Evidence of the effectiveness of narrative as a design tool is all around us. The famous Disney Imagineers would be lost without the modern-day myths they use as the foundation for the experiences they build. Much has been written about this idea: Brenda Laurel explored the concept of structuring interaction around dramatic principles in her 1991 book Computers as Theater, where she urges us to
“. . . focus on designing the action. The design of objects, environments, and characters is all subsidiary to this central goal.”1 John Rheinfrank and Shelley Evenson also talk about the power of “stories of the future” for developing conceptually complex interactive systems,2 and John Carroll has created a substantial body of work about scenario-based design, which we discuss later in this chapter.

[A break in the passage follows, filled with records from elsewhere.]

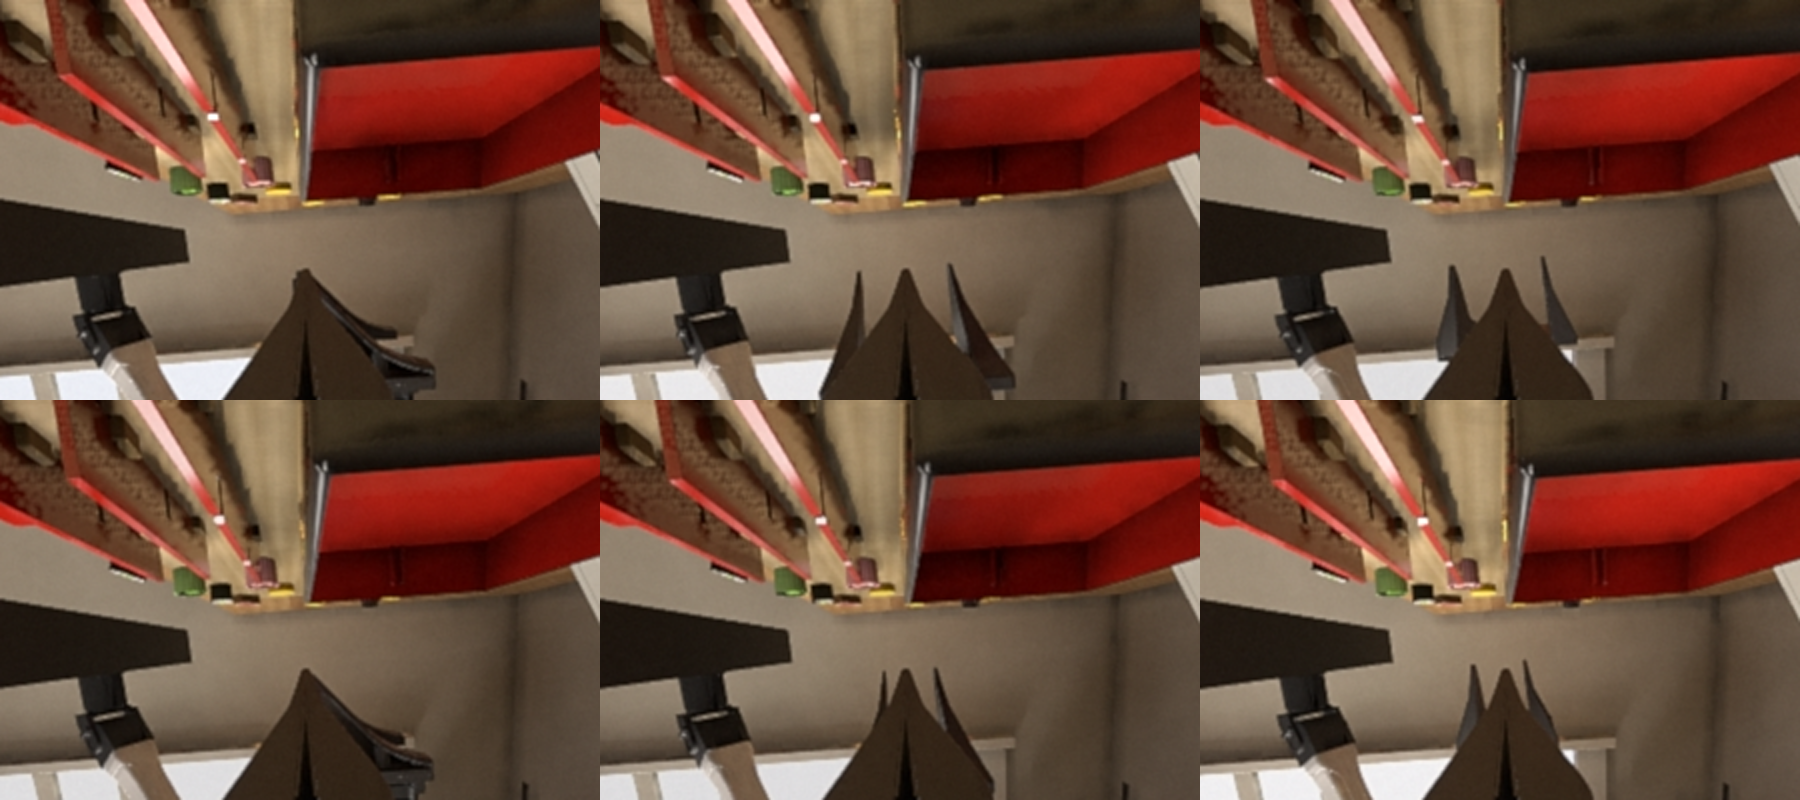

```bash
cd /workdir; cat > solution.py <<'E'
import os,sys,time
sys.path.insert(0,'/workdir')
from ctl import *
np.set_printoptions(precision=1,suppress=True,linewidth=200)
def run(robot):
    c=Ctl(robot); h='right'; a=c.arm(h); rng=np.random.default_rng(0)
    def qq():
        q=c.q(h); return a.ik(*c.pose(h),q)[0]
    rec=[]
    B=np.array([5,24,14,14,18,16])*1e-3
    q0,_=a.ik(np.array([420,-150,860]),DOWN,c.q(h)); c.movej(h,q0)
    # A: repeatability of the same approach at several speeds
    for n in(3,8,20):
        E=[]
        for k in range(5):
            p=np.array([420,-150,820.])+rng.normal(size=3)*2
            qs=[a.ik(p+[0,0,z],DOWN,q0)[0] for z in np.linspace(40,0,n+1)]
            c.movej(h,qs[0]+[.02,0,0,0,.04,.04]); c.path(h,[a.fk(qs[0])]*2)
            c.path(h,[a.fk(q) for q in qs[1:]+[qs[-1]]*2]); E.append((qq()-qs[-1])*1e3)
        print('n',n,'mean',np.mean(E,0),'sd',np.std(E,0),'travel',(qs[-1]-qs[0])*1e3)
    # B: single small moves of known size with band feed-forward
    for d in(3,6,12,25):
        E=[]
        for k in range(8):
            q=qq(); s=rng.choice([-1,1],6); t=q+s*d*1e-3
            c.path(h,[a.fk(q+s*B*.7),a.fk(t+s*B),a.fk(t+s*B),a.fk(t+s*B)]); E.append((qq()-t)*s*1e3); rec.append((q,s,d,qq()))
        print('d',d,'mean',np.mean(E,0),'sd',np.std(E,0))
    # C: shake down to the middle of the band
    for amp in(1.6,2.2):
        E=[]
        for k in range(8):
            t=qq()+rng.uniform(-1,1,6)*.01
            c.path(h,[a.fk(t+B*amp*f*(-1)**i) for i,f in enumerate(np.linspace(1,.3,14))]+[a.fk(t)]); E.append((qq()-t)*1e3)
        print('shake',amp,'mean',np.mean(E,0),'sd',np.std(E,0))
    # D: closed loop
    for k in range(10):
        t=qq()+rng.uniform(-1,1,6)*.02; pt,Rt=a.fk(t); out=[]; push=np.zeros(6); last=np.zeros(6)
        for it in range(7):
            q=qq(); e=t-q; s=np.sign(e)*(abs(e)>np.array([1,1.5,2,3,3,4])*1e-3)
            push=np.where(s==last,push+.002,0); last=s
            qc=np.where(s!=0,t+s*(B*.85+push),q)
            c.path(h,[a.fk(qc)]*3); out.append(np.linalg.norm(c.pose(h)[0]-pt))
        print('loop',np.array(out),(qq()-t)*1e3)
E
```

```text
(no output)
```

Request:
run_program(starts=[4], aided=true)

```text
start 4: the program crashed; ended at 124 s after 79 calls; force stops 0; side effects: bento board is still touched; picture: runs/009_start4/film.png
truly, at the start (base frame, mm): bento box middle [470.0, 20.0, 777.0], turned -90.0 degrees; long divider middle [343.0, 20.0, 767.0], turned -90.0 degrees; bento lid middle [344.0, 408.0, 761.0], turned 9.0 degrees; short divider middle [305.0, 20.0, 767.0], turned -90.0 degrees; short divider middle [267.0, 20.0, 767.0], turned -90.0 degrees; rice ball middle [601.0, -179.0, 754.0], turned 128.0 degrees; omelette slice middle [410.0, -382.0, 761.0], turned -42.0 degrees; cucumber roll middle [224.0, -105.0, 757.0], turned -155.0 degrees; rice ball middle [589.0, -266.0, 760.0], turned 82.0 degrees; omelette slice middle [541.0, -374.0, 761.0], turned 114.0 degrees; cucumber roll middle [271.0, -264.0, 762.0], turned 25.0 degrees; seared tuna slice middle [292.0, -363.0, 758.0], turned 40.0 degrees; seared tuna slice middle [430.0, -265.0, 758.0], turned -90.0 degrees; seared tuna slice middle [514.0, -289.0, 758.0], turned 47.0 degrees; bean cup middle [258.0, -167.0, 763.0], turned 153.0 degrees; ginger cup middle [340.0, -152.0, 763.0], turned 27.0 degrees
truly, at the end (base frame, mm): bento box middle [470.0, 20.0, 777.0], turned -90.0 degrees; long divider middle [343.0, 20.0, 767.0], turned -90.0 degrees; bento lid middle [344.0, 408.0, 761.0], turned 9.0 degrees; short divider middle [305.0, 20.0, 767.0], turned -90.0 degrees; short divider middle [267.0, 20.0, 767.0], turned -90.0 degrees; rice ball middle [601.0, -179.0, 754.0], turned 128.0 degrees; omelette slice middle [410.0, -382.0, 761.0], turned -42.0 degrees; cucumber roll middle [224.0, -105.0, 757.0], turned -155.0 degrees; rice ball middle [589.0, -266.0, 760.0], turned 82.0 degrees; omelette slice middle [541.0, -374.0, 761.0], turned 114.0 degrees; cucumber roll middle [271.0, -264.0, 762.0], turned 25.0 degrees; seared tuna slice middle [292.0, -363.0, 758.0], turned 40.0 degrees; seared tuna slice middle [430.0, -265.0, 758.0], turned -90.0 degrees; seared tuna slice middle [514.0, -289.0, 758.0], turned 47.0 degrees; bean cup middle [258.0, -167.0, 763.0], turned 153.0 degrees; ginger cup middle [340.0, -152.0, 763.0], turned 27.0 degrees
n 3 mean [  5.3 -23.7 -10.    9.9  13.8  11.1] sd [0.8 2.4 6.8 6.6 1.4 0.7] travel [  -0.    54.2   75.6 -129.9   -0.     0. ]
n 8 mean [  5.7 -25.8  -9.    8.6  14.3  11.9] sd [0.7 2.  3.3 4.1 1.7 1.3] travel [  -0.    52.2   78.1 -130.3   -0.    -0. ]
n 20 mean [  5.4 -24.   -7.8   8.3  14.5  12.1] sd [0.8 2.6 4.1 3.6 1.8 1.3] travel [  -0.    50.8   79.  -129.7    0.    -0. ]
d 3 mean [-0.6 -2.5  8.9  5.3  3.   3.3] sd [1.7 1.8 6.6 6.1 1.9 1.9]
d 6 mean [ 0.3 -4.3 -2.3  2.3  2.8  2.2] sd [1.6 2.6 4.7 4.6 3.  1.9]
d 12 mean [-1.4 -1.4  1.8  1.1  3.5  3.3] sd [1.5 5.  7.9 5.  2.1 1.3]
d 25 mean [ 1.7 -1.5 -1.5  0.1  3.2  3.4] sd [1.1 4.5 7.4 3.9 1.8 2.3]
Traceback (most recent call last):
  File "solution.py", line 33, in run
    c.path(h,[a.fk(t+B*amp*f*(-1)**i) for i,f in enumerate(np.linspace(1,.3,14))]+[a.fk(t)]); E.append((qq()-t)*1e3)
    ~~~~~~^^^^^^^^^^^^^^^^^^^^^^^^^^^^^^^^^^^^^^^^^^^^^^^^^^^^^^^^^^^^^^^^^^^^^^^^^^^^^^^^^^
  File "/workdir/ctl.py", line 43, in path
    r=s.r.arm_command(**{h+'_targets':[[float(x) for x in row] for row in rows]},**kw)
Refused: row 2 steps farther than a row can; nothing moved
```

Narrative also lends itself to effective visual depictions of interactive products.
Because interaction design is first and foremost the design of behavior that occurs over time, a narrative structure, combined with the support of fast and flexible visualization tools (such as the humble whiteboard), is perfectly suited for motivating, envisioning, representing, and validating interaction concepts.
Interaction design narratives are quite similar to the comic-book-like sequences called storyboards that are used in the motion picture industry. They share two significant characteristics: plot and brevity. Just as storyboards breathe life into a movie script, design solutions should be created and rendered to follow a plot — a story. Putting too much detail into the storyboards simply wastes time and money and has a tendency to tie us to suboptimal ideas simply because drawing them consumes significant resources.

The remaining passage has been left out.